ZONATIMES.COM, Opini – Semarak Pilkada serentak 2020, telah mewarnai sejumlah daerah di Indonesia yang dikenal sebagai negara yang menjunjung tinggi nilai-nilai demokrasi.
Epidemi Covid-19 yang melanda dunia bukanlah alasan demi terselenggaranya pesta demokrasi lima tahun sekali ini.
Pilkada sebagai ajang pertarungan para aktor politik, masing-masing petarung telah menyiapkan strategi politik demi memenangkan kontestasi.
Menjadi tak terhindarkan tatkala para paslon peserta Pilkada membangun basis pemenangan dalam struktur pemerintahan. Perlu digaris bawahi, hal ini hanya berlaku bagi oknum politik tertentu.
Dan para oknum-oknum ini kerap berlindung dalam narasi “Akan tetap menjaga netralitas selama masa Pemilu berlangsung.”
Selain itu, tak lupa para paslon menyiapkan timses di akar rumput dengan syarat dan ketentuan yang berlaku, salah satunya: lihai mengolah sesuatu. Upaya yang dilakukan itu jelas orientasinya. Menang, titik!
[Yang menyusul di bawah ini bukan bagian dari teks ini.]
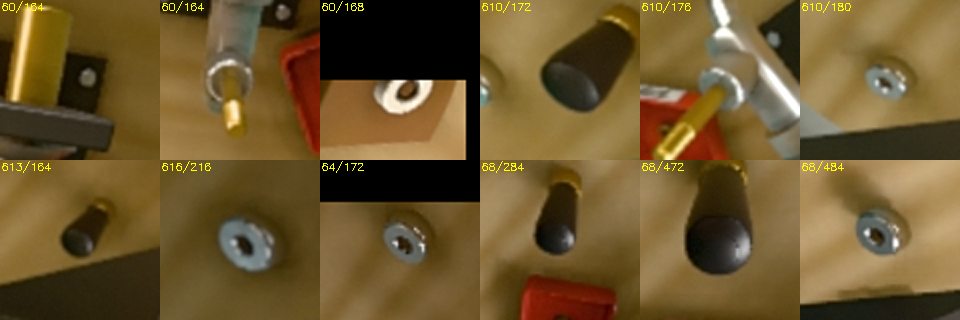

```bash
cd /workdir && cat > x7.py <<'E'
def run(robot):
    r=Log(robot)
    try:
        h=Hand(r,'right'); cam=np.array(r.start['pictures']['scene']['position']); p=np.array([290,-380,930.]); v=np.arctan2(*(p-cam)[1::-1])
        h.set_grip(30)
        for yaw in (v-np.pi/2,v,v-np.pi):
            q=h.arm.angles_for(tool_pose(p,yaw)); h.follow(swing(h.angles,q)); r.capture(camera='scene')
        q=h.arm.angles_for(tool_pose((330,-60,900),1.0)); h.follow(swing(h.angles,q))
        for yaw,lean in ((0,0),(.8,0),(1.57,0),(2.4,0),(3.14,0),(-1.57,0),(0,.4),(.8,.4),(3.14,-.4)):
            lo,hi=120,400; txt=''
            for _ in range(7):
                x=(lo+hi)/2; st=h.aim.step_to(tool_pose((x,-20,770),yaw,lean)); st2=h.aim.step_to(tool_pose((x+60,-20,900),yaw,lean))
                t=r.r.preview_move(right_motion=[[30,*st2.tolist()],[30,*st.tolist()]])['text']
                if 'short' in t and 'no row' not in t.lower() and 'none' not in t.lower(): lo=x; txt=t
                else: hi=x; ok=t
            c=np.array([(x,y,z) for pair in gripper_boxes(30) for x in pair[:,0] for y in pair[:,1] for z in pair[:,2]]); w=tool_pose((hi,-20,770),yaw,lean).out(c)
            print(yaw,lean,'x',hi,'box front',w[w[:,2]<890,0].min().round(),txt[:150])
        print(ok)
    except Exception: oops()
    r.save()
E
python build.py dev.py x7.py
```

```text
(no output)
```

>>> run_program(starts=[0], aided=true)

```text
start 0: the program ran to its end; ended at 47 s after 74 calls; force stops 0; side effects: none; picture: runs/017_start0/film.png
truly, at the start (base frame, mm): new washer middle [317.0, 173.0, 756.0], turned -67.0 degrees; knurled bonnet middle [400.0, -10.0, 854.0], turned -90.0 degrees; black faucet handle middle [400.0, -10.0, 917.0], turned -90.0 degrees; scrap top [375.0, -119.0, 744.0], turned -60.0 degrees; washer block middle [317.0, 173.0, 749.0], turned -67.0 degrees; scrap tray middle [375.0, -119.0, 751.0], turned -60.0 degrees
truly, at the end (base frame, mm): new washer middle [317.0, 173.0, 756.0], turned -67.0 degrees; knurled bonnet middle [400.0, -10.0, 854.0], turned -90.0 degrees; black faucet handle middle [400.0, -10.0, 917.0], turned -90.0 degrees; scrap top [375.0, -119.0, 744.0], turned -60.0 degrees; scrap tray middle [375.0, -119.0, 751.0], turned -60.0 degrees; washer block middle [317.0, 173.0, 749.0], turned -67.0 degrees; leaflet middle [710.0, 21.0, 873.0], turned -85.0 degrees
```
Tak ada yang salah dari hal itu, toh Indonesia dikenal negara demokratis. Sifat kedemokratisan inilah yang membuat para aktor politik jor-joran dalam segala hal.
Bukan hal mengherankan bila kongkalikong masif dan terstruktur marak terjadi yang berimplikasi ke perilaku koruptif. Dibuktikan dengan data dari dari Indonesian Corruption Watch (ICW), sepanjang tahun 2019, ada sekitar 263 pejabat Pemda dan 188 pejabat desa yang terjerat kasus korupsi. (Sumber: Tempo “ICW catat PNS Pemda terbanyak korupsi sepanjang 2019.”)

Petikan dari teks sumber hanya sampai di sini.